I’m constantly looking for battle-tested ways to operationalize founder-led customer success in B2B SaaS. In that spirit, I recently dug deep into the patterns that have powered Sydney Strader, VP of Customer Success at Catalyst. Prior to joining Catalyst, Sydney was the VP of Customer Success at InVision.
Founder-led customer success is one of the most overlooked levers in early company building, yet it’s often the fastest path to durable retention, sharper product-market fit, and a more effective founder-led GTM. When I roll up my sleeves with founders, I focus on building tight feedback loops, defining accountability for net revenue retention, and sequencing the first customer success hire with intention.
How to structure early customer check-ins, plus a framework to help surface more specific feedback. In practice, I run these as short, recurring sessions for the first 60–90 days, anchored on outcomes, not features. I use a simple cadence and agenda: confirm the customer’s jobs-to-be-done and success criteria, inspect friction along the critical path, quantify value moments, and close with two commitments (one for us, one for the customer). To elicit specificity, I lean on prompts like: “Walk me through the last time you used this,” “What almost made you stop?” and “What has to be true to consider this indispensable in 90 days?”
The most impactful questions that founders and customer success managers should ask all their customers. My shortlist includes: What outcome did you hire us to achieve, and how will you measure it? What’s the single biggest blocker between you and that outcome right now? Which part of our product experience feels surprisingly valuable—and which feels like work? If this tool disappeared tomorrow, what would you do instead? What needs to happen for you to expand usage with confidence in the next quarter? These questions turn qualitative check-ins into quantifiable insight that sharpens product discovery and reduces churn risk.
Why everyone at the company owns the net revenue retention metric — not just the customer success function. I treat NRR as a company-wide operating metric, not a department KPI. Product owns value creation and time-to-value; Sales owns expansion hygiene and deal quality; Marketing owns ideal customer profile clarity and expectation setting; Finance and RevOps instrument leading indicators like activation rate, feature adoption, and health scores. When we wire NRR into planning and OKRs across teams, we translate customer signals into roadmap priorities and revenue outcomes without handoffs getting lost.

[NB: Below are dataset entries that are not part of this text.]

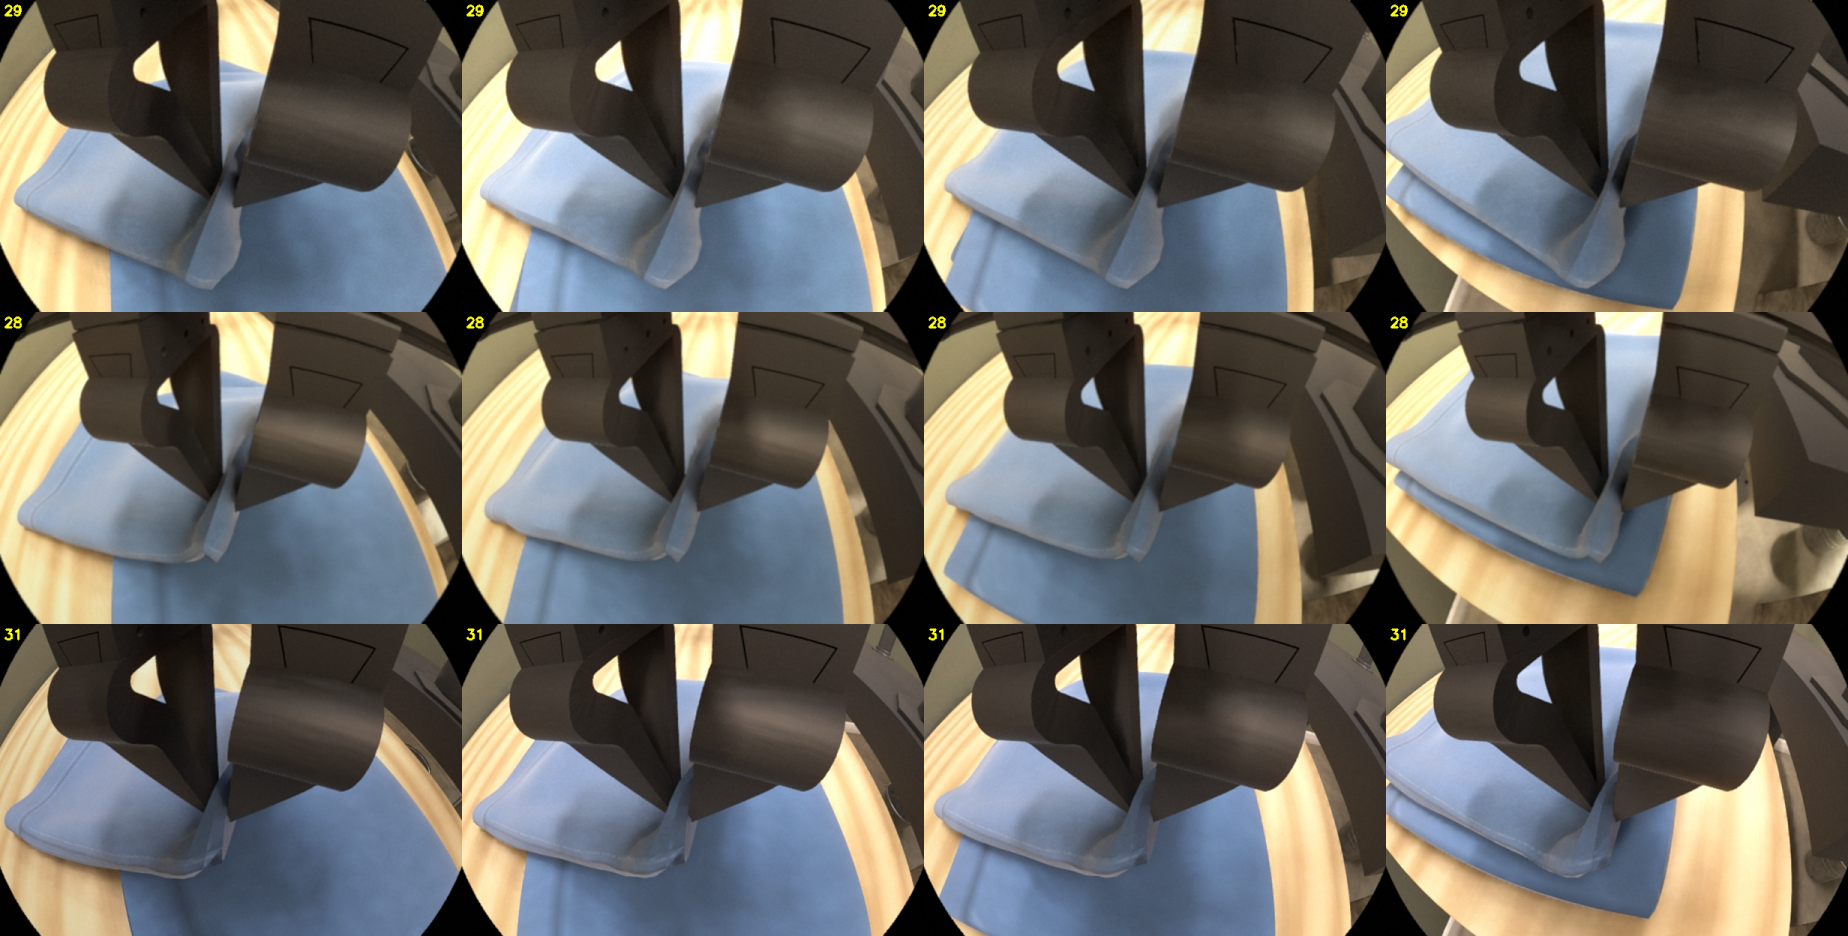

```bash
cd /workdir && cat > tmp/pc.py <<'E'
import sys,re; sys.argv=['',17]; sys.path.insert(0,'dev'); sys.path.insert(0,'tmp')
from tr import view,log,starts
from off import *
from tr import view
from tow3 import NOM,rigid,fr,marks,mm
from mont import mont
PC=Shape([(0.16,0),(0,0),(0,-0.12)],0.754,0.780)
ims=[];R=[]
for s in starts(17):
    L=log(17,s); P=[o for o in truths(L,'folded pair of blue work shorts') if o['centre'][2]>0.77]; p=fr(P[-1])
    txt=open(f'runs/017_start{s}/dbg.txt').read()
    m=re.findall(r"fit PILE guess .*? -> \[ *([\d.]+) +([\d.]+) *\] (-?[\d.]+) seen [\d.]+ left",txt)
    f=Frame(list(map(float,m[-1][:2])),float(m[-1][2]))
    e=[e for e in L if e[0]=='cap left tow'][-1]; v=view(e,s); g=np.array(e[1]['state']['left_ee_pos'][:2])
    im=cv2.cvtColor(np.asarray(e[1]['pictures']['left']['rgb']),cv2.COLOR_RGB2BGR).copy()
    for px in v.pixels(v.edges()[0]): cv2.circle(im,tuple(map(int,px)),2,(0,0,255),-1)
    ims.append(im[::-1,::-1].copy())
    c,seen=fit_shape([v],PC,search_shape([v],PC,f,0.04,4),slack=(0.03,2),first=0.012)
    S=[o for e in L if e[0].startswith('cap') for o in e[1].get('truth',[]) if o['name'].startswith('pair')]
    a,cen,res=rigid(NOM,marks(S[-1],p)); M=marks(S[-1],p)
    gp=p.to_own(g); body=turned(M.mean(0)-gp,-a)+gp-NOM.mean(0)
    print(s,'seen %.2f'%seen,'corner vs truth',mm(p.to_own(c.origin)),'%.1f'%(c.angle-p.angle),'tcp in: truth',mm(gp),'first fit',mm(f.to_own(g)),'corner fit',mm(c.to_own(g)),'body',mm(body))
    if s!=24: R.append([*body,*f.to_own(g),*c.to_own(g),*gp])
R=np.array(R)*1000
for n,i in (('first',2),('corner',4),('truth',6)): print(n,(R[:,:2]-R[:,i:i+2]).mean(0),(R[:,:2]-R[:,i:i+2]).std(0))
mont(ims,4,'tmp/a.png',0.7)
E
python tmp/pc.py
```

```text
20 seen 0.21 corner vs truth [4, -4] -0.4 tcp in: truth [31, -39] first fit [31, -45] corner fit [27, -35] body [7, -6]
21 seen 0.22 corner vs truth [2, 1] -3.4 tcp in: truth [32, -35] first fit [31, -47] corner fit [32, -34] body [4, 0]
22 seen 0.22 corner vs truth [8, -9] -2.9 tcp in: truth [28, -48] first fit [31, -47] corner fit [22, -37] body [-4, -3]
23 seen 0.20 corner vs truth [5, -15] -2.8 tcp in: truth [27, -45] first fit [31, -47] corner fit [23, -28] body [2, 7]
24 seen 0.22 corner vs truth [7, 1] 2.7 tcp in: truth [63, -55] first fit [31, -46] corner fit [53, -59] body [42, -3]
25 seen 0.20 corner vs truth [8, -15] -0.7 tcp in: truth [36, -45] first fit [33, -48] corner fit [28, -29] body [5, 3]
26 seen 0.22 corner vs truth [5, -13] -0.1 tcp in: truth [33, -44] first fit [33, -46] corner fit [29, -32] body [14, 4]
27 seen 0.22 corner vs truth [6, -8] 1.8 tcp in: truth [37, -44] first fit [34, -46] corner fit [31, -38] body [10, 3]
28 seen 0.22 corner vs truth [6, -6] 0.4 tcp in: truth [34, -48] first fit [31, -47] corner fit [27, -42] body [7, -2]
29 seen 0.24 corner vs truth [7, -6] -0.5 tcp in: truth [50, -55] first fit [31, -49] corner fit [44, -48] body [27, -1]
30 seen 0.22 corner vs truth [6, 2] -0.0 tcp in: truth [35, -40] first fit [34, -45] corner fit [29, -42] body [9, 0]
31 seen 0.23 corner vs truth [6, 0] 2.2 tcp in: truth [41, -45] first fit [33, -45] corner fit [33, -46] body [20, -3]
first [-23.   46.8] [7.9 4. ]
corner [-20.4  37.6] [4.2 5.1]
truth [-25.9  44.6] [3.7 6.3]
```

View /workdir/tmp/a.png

How to make your first customer success hire, from the ideal profile to structuring the interview process and setting comp. The ideal early CS leader is a builder-operator: consultative, technically fluent, comfortable in ambiguity, and obsessed with outcomes. I design interviews around live exercises—diagnose a customer scenario, map a 90-day success plan, and instrument a health score with leading and lagging indicators. For compensation, I favor a base/variable split with a meaningful portion tied to net revenue retention and adoption milestones, plus early equity to align with long-term value creation. This profile accelerates learning loops between customers, product, and go-to-market.
The throughline across all of this is simple: founders who lead from the front on customer success compress the learning cycle that drives retention and efficient growth. By formalizing early check-ins, asking high-signal questions, making NRR a company sport, and hiring a builder for that first CS role, we turn customer conversations into a strategic engine for product management leadership and sustainable expansion.
Inspired by this post on First Round.